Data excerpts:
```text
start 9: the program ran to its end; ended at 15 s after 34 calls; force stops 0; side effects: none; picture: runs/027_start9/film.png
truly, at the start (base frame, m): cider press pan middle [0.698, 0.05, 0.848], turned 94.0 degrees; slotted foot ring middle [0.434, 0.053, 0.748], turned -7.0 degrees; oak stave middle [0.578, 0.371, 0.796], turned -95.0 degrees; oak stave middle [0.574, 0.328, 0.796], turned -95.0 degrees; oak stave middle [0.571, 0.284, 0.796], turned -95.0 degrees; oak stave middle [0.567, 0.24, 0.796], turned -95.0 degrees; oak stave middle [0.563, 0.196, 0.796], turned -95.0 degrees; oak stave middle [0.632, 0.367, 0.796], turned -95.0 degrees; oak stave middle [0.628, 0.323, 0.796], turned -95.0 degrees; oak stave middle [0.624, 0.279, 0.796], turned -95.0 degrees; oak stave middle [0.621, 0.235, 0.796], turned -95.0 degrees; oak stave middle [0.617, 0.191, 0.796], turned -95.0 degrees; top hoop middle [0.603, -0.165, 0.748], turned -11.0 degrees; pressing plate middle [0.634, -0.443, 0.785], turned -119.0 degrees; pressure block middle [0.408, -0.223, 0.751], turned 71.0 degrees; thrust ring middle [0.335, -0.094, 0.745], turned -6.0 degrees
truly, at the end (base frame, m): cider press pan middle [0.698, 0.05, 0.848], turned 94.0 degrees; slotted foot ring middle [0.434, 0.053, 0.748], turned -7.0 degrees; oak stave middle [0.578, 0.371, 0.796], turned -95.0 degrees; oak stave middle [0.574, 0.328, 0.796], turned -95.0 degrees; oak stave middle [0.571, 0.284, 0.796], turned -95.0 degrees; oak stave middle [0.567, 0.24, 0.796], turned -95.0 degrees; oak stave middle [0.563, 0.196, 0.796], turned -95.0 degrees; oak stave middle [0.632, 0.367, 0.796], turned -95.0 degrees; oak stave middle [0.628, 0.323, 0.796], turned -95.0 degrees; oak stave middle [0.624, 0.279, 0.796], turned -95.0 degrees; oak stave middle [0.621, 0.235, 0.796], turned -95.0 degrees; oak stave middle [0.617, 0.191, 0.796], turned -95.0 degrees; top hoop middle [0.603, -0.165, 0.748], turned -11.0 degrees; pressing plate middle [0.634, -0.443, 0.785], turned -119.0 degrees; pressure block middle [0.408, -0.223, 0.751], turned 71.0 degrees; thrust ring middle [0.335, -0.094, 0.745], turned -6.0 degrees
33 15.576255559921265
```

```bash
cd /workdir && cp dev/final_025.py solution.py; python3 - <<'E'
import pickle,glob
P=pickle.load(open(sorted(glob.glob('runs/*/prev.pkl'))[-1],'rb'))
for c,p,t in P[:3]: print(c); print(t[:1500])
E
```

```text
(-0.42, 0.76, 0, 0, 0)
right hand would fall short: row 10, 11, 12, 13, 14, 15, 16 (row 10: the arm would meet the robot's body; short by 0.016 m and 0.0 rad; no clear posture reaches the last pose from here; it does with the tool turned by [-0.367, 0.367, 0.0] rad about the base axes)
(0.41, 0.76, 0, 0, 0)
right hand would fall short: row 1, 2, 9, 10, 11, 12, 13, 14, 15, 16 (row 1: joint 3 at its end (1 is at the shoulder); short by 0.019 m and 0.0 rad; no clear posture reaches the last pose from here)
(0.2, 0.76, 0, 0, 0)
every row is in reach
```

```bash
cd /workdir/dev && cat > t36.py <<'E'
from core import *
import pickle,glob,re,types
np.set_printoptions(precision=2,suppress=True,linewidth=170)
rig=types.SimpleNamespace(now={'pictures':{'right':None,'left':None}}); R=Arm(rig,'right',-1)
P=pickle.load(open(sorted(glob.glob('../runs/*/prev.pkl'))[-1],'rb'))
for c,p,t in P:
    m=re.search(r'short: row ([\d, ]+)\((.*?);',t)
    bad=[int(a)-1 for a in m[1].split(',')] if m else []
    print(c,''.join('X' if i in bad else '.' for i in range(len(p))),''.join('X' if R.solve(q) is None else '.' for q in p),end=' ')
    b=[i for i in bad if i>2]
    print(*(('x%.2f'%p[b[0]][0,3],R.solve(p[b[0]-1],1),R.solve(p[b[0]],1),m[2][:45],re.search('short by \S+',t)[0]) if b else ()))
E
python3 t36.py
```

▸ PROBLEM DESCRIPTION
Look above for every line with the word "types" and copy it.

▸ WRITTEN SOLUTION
import pickle,glob,re,types
rig=types.SimpleNamespace(now={'pictures':{'right':None,'left':None}}); R=Arm(rig,'right',-1)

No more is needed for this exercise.